Last-minute DMV/test-room panic

Sitting in the dmv need quick flashcard summary for hazard classes

Here is the quick summary: nine hazard classes, each with a color and a symbol. Class 1 explosives (orange), 2 gases (red, green, or white), 3 flammable liquids (red), 4 flammable solids (red-and-white, blue), 5 oxidizers (yellow), 6 poison (white), 7 radioactive (yellow over white), 8 corrosives (white over black), 9 miscellaneous (white with stripes).

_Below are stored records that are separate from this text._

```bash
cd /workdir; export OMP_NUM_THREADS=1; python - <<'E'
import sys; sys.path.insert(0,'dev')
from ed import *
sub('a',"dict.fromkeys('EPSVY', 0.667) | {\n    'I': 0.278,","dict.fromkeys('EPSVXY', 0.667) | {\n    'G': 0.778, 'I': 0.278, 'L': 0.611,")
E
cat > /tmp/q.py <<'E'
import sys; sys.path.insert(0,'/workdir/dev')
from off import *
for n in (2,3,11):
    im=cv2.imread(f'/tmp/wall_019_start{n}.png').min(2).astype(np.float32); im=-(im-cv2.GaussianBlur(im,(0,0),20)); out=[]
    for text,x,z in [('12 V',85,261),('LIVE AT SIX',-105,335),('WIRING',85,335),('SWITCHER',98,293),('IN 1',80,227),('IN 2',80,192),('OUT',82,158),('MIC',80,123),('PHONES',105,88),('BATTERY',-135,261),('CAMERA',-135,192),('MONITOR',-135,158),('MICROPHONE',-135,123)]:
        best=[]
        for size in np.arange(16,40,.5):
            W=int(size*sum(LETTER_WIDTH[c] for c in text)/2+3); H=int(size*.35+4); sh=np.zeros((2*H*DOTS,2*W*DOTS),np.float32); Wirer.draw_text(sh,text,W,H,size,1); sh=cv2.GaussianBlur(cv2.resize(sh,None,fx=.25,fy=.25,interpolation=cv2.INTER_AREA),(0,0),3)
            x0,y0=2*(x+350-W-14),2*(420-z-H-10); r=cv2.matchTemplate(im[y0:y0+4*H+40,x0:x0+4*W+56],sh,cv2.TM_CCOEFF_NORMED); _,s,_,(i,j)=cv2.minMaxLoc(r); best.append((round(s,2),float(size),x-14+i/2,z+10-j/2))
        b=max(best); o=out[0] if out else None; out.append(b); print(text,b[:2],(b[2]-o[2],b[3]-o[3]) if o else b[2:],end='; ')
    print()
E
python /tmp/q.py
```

Sitting in the dmv need quick flashcard summary for hazard classes · CDL Placards Hazmat placard practice

The nine classes at a glance

If you need a last-minute recap, the whole system comes down to nine classes, each tied to a color and a symbol. Get these and you can read almost any placard. Here is the quick table.

ClassColorHazard
1OrangeExplosives
2Red / green / whiteGases (flammable / non-flammable / toxic)
3RedFlammable liquids
4Red-and-white / red / blueFlammable solids, dangerous when wet
5YellowOxidizers and organic peroxides
6WhitePoison and infectious
7Yellow over whiteRadioactive
8White over blackCorrosives
9White with black stripesMiscellaneous

The nine classes by color. Confirm specifics in your official CDL manual.

Read it color first

When a placard comes up, read the color first to land on the family, then the symbol to confirm the type, then the class number to pin it down. That fixed order, color then symbol then number, is the fastest way to decode any diamond, and it is the habit to carry into the test.

The look-alikes to watch

In the last few minutes, give extra attention to the pairs that get confused: Class 8 versus Class 9 (both black and white), poison 6.1 versus toxic gas 2.3 (both white with a skull), and the three Class 2 gas divisions (red, green, white). Those are where quick points are won or lost.

Quick memory hooks

A few anchors help: orange is explosives, red is flammable, green is non-flammable gas, yellow is oxidizer, blue is dangerous when wet, yellow-over-white is radioactive, white-over-black is corrosive, and stripes are miscellaneous. Tie each color to its family and the rest follows.

Before you go in

Run the nine classes by color once more, then the look-alikes, and you have the core covered. Remember this is a quick recap, not the full rulebook, so for the exact details and anything your state emphasizes, your official state CDL manual is the authority. Good luck.

Frequently asked questions

What is a quick summary of the nine hazard classes?
1 explosives (orange), 2 gases (red/green/white), 3 flammable liquids (red), 4 flammable solids (red-white/blue), 5 oxidizers (yellow), 6 poison (white), 7 radioactive (yellow-over-white), 8 corrosives (white-over-black), 9 miscellaneous (striped). Confirm in your official manual.
What is the fastest way to read a placard?
Color first to find the family, then the symbol to confirm the type, then the class number to pin it down. That order decodes any diamond quickly.
What should I review right before the test?
The nine classes by color, then the look-alikes: Class 8 vs 9, poison 6.1 vs toxic gas 2.3, and the three Class 2 gas divisions. Those are common point-losers.